By the second episode, when Carrie’s major storyline is her struggle to record an ad for a vaginal-wellness product—“I think my vagina has to write its own monologue,” she tells Franklyn—I felt slightly stoned, as though the show’s unsettling emptiness was my fault. Errant details waft around like dandelion burrs in a breeze. Che’s new sitcom, we learn, is called Che Pasa. Charlotte’s youngest child, Rock, is discovered by a modeling agent and cast in a Ralph Lauren ad campaign, a plot point that becomes useless when Rock decides they don’t want to model. Harry loses his ability not to orgasm but to ejaculate, which leads Carrie to regrettably utter the words “Casper the friendly cum.”

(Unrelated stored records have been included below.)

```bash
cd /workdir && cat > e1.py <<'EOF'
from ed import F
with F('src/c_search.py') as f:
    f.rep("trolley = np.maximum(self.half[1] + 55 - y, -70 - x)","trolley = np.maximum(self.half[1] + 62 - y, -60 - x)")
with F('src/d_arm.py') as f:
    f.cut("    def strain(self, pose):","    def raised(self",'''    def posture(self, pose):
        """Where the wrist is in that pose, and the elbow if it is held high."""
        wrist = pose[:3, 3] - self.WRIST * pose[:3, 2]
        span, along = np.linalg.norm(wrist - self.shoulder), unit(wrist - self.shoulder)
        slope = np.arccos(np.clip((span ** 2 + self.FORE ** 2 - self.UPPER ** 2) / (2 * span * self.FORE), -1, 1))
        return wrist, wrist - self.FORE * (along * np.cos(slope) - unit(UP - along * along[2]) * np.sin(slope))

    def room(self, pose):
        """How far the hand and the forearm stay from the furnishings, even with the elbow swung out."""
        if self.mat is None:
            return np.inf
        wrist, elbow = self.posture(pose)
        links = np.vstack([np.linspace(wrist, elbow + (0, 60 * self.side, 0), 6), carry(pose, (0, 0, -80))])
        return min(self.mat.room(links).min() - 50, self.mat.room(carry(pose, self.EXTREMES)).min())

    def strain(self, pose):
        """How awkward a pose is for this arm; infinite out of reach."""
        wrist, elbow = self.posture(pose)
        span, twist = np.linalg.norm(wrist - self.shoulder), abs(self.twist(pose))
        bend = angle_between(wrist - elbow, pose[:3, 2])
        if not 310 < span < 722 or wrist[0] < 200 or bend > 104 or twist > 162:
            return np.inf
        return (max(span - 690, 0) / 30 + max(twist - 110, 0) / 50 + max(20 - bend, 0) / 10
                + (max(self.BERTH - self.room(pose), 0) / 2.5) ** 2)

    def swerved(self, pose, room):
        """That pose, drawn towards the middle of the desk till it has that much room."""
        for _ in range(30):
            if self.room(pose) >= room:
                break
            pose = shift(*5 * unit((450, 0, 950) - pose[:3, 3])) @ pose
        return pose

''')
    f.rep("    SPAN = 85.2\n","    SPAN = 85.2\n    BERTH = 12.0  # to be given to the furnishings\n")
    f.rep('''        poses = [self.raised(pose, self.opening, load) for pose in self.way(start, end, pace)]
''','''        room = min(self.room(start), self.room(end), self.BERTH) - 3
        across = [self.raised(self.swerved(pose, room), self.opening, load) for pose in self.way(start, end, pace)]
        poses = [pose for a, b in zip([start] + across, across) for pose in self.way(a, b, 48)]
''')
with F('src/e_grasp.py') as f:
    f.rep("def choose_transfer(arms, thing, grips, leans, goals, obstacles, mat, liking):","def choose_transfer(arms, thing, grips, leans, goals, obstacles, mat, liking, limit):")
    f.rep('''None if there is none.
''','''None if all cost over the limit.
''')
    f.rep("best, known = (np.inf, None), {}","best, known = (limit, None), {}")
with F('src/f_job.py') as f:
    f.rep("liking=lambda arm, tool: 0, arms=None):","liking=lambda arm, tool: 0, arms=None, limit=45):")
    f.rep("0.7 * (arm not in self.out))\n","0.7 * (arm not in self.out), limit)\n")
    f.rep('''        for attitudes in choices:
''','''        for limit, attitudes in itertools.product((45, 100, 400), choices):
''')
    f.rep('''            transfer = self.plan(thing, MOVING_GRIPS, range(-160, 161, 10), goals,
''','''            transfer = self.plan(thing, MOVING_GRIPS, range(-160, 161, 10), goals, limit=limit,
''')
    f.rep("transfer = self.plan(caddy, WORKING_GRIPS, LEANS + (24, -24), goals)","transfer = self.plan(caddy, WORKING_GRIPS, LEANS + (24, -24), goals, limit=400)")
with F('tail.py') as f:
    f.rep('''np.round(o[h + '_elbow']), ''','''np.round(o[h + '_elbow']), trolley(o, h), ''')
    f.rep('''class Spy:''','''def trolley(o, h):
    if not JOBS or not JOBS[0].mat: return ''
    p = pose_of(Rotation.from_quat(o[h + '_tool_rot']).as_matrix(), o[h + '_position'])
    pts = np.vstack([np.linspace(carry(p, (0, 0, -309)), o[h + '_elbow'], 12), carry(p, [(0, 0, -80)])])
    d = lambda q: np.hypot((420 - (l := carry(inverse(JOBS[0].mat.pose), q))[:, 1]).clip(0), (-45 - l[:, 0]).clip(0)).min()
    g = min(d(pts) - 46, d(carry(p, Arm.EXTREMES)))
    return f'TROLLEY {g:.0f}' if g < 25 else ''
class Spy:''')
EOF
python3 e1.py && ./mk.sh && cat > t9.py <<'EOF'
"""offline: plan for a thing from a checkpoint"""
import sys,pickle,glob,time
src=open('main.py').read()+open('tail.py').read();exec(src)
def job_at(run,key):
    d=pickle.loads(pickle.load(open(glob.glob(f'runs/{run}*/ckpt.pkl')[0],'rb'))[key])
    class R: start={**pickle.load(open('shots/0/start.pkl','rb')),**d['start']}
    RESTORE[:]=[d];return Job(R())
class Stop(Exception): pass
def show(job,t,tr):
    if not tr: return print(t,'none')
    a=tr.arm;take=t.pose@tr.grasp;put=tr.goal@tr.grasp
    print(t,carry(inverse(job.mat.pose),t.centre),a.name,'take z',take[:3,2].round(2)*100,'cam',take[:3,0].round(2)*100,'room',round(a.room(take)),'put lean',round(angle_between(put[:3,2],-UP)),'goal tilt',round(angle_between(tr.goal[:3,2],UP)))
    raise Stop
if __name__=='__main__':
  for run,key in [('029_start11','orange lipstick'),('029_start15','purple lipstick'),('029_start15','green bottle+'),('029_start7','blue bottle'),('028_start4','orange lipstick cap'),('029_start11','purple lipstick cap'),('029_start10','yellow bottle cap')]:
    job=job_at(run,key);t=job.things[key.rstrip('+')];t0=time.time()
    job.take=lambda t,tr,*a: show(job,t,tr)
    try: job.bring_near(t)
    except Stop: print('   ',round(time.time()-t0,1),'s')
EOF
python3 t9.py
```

Didn’t these women used to have jobs? Wasn’t there a purpose to their nonsexual meanderings? Is this what not needing money anymore does to you? I almost missed the show’s insistent flaunting of its woke bona fides when Anthony blithely announces that he has to hire a new Hotfella for his bread business because “Kevin has Hep C”; when Carrie tells Charlotte that she doesn’t use condoms because she doesn’t have an STD; and when one character goes home with a sexy academic only to be disgusted by their unanticipated poverty—the cat-litter tray in the kitchen, the unlaundered bed. Not all of us bought Brooklyn brownstones 20 years ago or married into private equity, okay? There were so many times when I wanted not to be watching this wraith of a once truly era-defining show. To be more like my colleague who refuses to, on the grounds that “it’s like watching your favorite bar burn down.” And yet this is the curse of our age of reboots: You watch because it’s easy. You watch because the cost of entry is so low. You watch because, despite a surplus of shows out there, it’s consistently hard to find much that’s accessible, artful, and inspiring. And just like that, I capitulated.